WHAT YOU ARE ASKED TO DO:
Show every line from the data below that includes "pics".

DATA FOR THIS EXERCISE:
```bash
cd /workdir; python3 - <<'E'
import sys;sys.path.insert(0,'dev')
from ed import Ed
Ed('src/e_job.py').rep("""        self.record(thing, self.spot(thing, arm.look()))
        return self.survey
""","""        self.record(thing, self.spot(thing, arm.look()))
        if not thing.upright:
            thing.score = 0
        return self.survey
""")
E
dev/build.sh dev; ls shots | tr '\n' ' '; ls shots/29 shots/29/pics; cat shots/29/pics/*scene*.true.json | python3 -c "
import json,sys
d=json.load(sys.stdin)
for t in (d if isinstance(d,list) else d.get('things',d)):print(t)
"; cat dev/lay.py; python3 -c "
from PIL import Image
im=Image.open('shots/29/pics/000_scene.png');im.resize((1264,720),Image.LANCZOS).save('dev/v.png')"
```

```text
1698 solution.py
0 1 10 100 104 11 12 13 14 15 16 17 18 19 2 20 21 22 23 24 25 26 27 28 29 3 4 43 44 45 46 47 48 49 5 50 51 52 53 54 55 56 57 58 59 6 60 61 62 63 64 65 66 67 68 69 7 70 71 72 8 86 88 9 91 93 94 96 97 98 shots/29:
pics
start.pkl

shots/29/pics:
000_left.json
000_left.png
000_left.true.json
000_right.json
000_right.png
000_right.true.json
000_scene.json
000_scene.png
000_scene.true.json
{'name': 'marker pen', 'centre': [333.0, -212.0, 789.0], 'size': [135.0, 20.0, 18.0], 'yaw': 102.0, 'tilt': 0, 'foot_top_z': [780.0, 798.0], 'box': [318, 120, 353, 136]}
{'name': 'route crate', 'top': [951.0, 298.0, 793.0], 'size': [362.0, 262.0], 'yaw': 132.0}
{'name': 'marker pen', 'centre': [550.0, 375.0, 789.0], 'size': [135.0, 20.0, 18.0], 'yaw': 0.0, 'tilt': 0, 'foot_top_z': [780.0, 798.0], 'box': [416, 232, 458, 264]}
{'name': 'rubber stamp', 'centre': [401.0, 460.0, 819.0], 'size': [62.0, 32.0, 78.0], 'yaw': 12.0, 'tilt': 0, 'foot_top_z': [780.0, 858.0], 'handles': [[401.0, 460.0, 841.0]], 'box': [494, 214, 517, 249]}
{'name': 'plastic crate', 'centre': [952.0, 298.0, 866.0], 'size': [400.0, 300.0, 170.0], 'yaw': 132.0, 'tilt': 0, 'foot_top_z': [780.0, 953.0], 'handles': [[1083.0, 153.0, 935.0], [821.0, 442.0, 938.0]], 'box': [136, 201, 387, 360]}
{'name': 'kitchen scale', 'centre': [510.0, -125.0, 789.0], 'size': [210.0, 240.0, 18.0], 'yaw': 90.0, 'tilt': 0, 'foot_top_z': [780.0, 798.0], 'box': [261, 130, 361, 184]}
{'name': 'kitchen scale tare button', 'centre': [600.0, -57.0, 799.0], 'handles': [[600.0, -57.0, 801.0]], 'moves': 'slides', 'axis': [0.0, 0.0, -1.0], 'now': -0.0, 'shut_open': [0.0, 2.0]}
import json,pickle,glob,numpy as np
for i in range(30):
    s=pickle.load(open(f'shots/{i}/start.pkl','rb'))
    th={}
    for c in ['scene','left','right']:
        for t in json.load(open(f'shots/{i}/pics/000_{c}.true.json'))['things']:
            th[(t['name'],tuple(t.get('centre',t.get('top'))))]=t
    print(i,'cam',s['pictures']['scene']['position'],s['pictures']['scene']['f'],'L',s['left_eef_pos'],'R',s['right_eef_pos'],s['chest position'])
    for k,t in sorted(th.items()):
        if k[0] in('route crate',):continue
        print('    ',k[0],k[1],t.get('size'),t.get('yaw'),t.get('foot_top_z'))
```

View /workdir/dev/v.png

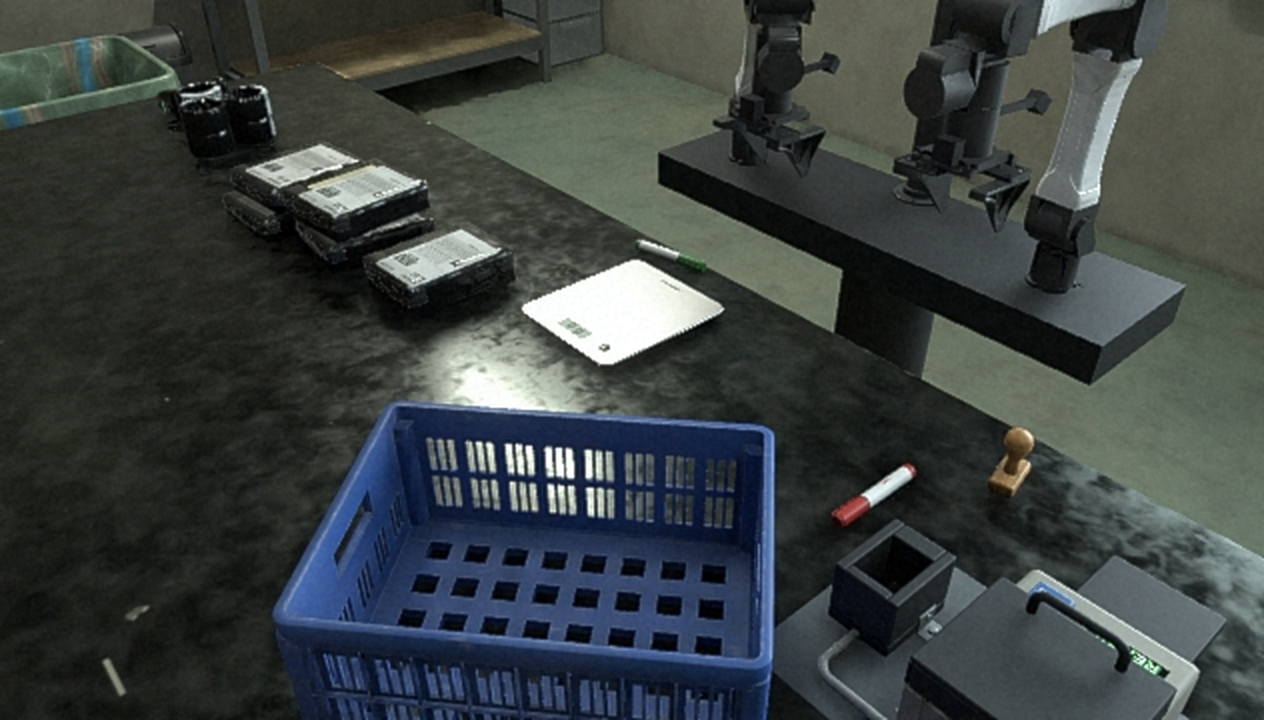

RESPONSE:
dev/build.sh dev; ls shots | tr '\n' ' '; ls shots/29 shots/29/pics; cat shots/29/pics/*scene*.true.json | python3 -c "
im=Image.open('shots/29/pics/000_scene.png');im.resize((1264,720),Image.LANCZOS).save('dev/v.png')"
pics
shots/29/pics:
        for t in json.load(open(f'shots/{i}/pics/000_{c}.true.json'))['things']:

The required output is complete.